Intriguingly, CD5^low subset showed higher expression of genes associated with undifferentiated naïve- or central-memory T cells, while CD5^high population exhibited a signature of terminal differentiation or exhaustion. CD5^low T cells expressed higher levels of Satb1, a transcriptional regulator involved in repression of PD-1 locus and maintaining T-cell responsiveness to antigen in autoimmunity [26, 27]. Consistent with this observation, CD5^low cells had reduced levels of PD-1 expression (Supporting Information Fig. S4). In addition, CD5^high T cells exhibited increased expression of inhibitory receptors Lag3, Tigit, and the marker of anergy Folr4, characteristic of terminally differentiated T cells (Fig. 5A and B). This transcriptional increase was confirmed at the protein level (Supporting Information Fig. S4). In contrast, CD5^low cells expressed a number of genes reminiscent of naïve- or central-memory T-cell phenotype, including higher levels of Ccr7, Sell (CD62L), and Il7r (Fig. 5B and E). This observation was also confirmed at the protein level (Fig. 2, Supporting Information Figs. S1 and S4). Overall, our data showed that CD4⁺ T cells infiltrating pancreatic islets of prediabetic NOD mice are heterogeneous in their level of differentiation, effector function, and TCR repertoire, but it was unclear how these differences affect their capacity to cause disease.

CD4⁺ CD5^low islet-infiltrating T cells induce diabetes upon transfer

Since CD5^high cells exhibited all the characteristics of activated effector T cells, while CD5^low cells had a nonactivated, potentially bystander, phenotype we wanted to compare intrinsic autoimmune potential of the two populations in a transfer model of diabetes. Given that CD5^low cells exhibited reduced TCR activation at the tissue site indicating their low reactivity for tissue antigen, we predicted that this cell population would have a reduced ability to home to the pancreas and cause beta-cell damage. We sorted CD5^high and CD5^low CD4⁺ Tconvs from infiltrated islets of prediabetic female NOD.Foxp3^GFP mice, and transferred cells into NOD.TCRα⁻/⁻ recipients. Mice that received CD5^high subset exhibited accelerated diabetes development starting at 5 weeks after transfer, compared with the group that received CD5^low T cells, in which diabetes onset was delayed by 3 weeks (Fig. 6A). Strikingly, both of the T-cell subsets induced diabetes in 100% of mice within 18 weeks post-transfer. Histological analysis confirmed that both CD5^high and CD5^low cells infiltrated the pancreatic islets and induced insulitis, which could be observed as early as 6 weeks post-transfer (Fig. 6B–D). Consistent with the delayed diabetes induction, insulitis was reduced in CD5^low recipient mice at this early time point. Nevertheless, about 40% of islets in CD5^low-recipient mice exhibited some level of insulitis, and about 18% of islets had lymphocytic penetration of more than 75% of the islet (Fig. 6D). These observations further confirm the ability of CD5^low cells to infiltrate the pancreatic islets and induce islet damage. Importantly, the differences in the levels of CD5 expression of the two sorted populations were maintained post-transfer and were consistent among the examined organs irrespective of antigen availability (Fig. 6E and F). These results show that although CD5^low population seemed “dormant”, it had a strong pathogenic potential.

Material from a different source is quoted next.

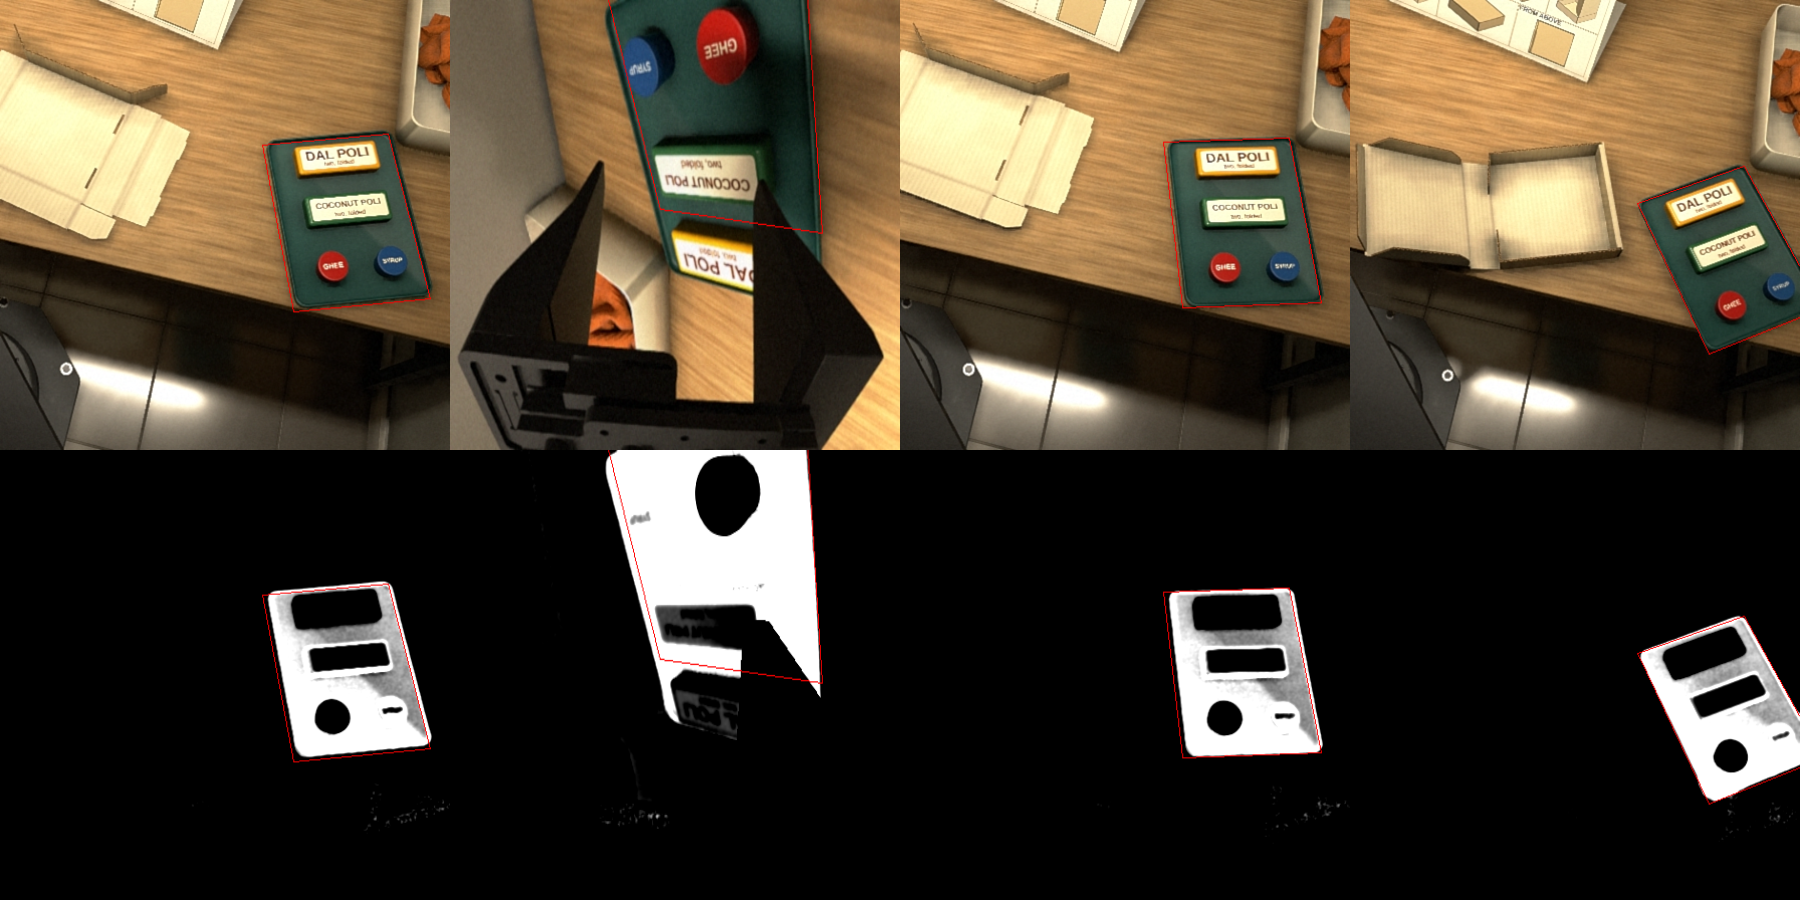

We next assessed whether the delay in disease development in our transfer model was due to reduced infiltration, expansion, or effector function of CD5^low cells. There was no difference in the number of CD4⁺ T cells in the spleens or the islets of the two groups at the endpoint, suggesting that the two cell subsets survive, expand, and can reach similar levels of islet infiltration (Supporting Information Fig. S5A). CD69, PD-1, and Lag3 activation markers were equivalently upregulated on both CD5^high and CD5^low cells post-transfer (Supporting Information Fig. S5B–D). Previous studies have shown that CD5^high T cells were more equipped at differentiating into Foxp3⁺ cells [28]. Although the proportion of Foxp3⁺ regulatory T cells in CD5^high and CD5^low subsets was variable (0–12%), there was no significant difference between the two populations in either spleens or islets (Supporting Information Fig. S5E). Intriguingly, we observed that CD5^low cells acquired markers of anergy (FR4 and CD73) in the draining pancreatic draining LNs; however, the anergic phenotype was lower at the tissue site (Supporting Information Fig. S5F). Thus, CD5^high and a significant proportion of CD5^low Tconvs were able to avoid anergy and ultimately cause diabetes.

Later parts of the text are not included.